What is magnetic resonance imaging (MRI)?

Magnetic resonance imaging (MRI) of the breast is a painless test that produces very clear images of breast tissue. MRI uses a large magnet, radio waves, and a computer to produce detailed images of breast tissue. It does not use X-rays (radiation).

Why is a magnetic resonance imaging (MRI) of the breast performed?

MRI is used to help detect breast cancer and other abnormalities in breast tissue. It is often used to provide more detail after a person has been diagnosed with breast cancer. A MRI exam helps doctors measure the extent of the cancer, look for other cancer or abnormal tissue in the breast, and monitor for breast cancer after treatment.

The American Cancer Society recommends that women with a high risk of breast cancer be screened with MRI and an annual mammogram to detect breast cancer. However, MRI is not recommended as a screening tool for women at average risk because it can miss some of the cancers found by a mammogram and because it can result in many “false positive” findings. In other words, the high sensitivity of the MRI can lead to many unnecessary tests, biopsies, and anxiety for average-risk patients for what turns out to be a non-cancerous lesion.

What is it like to have a magnetic resonance imaging (MRI) scan?

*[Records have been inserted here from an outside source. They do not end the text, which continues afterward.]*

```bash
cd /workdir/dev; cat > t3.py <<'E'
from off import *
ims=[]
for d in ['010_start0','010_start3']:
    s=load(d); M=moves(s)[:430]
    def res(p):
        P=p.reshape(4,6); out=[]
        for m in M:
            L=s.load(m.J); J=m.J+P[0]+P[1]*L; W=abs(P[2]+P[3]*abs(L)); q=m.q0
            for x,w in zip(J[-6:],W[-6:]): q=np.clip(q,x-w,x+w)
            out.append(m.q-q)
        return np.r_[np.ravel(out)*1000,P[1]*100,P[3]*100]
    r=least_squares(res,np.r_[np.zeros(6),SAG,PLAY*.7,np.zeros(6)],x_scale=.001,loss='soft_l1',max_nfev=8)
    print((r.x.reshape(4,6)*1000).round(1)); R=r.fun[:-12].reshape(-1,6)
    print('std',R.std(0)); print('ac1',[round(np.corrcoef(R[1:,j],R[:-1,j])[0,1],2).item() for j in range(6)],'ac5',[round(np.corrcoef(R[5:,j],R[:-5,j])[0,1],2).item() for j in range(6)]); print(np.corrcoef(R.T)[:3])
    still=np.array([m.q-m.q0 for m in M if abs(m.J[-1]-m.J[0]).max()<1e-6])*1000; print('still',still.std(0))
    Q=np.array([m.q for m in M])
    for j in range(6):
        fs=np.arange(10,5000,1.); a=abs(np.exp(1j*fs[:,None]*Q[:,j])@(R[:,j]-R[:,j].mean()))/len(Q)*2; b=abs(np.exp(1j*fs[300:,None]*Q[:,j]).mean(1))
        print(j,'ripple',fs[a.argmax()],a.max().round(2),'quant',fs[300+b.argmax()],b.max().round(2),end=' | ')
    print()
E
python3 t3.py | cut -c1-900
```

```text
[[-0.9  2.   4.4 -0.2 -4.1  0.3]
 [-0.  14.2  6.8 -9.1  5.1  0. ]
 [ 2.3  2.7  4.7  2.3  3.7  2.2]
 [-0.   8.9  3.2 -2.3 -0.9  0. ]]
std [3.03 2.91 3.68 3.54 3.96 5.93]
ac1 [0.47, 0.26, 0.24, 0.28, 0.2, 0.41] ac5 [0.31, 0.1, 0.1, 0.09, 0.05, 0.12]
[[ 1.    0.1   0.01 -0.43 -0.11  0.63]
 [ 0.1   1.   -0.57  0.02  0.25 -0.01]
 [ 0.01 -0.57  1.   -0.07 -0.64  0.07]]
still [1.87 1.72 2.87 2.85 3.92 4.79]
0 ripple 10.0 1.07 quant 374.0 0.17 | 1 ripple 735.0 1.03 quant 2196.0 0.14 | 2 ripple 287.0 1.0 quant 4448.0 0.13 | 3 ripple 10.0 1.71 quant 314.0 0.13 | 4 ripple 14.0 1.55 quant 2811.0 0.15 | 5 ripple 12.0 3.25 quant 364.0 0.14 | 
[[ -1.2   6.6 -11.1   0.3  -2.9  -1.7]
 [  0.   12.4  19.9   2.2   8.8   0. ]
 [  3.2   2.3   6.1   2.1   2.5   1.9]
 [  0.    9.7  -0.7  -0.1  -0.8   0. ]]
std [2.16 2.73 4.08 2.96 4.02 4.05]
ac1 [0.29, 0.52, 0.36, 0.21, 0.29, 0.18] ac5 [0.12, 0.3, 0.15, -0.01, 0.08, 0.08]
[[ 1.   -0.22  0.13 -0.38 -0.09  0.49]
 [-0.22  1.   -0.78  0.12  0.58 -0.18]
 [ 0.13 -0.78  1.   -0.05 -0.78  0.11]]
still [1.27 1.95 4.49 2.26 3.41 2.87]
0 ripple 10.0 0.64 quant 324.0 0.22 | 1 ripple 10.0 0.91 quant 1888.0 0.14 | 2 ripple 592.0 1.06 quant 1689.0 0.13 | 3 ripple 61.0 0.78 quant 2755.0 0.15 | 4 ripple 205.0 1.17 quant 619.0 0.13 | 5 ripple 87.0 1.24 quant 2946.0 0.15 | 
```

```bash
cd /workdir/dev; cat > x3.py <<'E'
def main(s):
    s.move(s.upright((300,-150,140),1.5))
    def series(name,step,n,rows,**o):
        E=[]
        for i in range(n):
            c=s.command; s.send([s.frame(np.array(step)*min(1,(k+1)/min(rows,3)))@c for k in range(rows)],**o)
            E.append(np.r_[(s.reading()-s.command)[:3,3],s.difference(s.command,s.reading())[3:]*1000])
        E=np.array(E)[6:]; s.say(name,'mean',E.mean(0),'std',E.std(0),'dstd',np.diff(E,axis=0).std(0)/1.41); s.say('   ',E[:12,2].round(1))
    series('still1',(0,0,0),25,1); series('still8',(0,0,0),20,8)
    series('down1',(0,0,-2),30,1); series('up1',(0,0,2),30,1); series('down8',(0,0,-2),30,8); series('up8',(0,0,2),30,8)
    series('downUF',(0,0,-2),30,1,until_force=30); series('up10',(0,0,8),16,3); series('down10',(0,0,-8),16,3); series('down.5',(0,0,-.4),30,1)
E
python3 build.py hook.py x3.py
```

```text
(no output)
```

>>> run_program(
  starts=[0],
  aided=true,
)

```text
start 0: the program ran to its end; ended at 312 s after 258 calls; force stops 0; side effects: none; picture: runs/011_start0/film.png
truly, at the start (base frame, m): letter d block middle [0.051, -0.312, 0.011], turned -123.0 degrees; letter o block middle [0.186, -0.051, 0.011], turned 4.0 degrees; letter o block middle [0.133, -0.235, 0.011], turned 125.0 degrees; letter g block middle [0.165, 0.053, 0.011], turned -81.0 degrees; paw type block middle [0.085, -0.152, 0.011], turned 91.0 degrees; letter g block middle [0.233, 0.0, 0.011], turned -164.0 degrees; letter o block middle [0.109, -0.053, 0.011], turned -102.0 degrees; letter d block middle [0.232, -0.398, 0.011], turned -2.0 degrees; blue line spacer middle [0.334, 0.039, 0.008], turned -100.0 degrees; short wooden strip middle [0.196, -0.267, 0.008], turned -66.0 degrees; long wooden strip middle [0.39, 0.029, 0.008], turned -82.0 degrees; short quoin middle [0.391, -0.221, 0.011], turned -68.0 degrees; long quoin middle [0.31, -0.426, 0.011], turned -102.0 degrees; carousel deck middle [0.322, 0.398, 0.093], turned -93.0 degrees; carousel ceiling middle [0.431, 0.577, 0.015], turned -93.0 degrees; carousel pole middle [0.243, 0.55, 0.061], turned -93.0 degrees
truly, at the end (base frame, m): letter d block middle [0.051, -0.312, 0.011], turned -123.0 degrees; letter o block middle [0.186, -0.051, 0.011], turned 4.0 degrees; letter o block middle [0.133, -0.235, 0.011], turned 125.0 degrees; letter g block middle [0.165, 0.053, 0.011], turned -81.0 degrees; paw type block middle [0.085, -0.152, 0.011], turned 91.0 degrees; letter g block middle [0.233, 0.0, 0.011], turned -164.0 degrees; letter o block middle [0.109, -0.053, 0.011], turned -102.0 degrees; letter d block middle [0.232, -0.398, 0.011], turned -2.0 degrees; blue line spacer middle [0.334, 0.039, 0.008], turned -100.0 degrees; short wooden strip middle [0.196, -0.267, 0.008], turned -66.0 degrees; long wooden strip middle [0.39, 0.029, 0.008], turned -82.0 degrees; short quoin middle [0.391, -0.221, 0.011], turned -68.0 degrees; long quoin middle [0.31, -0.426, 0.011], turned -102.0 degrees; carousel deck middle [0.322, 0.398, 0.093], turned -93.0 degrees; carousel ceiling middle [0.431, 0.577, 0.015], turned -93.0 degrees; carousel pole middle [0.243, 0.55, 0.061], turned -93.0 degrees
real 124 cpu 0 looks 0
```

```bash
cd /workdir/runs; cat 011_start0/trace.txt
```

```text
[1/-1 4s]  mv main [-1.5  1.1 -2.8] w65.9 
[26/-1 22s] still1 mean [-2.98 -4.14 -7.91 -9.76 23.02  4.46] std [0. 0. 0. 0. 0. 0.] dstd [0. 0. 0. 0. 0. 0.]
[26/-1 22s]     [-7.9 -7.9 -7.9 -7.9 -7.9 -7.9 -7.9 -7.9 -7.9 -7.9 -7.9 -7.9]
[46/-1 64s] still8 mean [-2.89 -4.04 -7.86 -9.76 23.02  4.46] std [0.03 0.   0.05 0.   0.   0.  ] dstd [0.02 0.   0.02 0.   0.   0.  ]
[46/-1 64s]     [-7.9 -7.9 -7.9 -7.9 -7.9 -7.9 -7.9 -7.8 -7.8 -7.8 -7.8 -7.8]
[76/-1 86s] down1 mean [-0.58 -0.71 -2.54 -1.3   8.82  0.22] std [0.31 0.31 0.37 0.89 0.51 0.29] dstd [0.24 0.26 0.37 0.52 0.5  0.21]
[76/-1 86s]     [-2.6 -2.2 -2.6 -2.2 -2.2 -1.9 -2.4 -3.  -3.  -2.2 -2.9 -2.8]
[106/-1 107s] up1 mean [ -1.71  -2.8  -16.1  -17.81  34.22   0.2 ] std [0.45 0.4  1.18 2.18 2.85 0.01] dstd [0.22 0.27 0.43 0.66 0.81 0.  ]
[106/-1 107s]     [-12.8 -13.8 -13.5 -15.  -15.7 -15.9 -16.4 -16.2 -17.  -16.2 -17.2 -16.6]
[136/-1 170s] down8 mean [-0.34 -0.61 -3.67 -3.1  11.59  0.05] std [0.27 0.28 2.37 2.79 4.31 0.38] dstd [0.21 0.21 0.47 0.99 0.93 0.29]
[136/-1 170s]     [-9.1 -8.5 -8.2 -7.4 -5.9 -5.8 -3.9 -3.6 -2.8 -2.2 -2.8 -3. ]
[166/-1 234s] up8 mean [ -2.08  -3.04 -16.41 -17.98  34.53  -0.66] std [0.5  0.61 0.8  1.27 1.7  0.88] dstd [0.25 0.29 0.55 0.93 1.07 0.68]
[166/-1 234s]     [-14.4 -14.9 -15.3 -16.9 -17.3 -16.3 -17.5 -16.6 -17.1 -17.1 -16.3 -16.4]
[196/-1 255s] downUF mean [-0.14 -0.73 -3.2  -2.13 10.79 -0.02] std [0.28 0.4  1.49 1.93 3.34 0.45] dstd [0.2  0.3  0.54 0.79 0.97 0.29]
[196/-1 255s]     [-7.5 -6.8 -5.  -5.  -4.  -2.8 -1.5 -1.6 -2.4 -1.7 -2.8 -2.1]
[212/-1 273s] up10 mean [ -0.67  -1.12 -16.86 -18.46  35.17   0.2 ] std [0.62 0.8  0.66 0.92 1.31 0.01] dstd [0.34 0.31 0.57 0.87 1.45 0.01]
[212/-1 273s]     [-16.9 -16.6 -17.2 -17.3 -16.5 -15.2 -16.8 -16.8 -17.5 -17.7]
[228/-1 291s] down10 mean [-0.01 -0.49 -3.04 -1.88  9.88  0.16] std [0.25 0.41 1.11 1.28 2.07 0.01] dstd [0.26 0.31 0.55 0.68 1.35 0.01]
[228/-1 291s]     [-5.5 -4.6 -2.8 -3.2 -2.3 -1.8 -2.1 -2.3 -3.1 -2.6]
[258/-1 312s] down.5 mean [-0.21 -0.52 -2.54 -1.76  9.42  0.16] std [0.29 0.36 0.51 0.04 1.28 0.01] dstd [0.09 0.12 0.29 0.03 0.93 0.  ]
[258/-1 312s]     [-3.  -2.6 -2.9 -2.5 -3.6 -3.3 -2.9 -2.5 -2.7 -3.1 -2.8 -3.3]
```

Many people are nervous about a magnetic resonance imaging (MRI) test because they fear being enclosed in a tight space. It’s true that the older machines were narrow with the tight head-to-ceiling space. However, newer machines have greatly improved patients’ comfort. The newer machines are “open bore,” meaning they are open at both ends. The newer MRI machines also have wider openings, shorter total length, better interior lightening, more head-to-ceiling space, more arm/body room, and are fully ventilated (a fan will blow a gentle stream of air on you). In some cases, if only a lower body scan (legs and lower) is needed, a patient’s head and torso can remain outside the machine.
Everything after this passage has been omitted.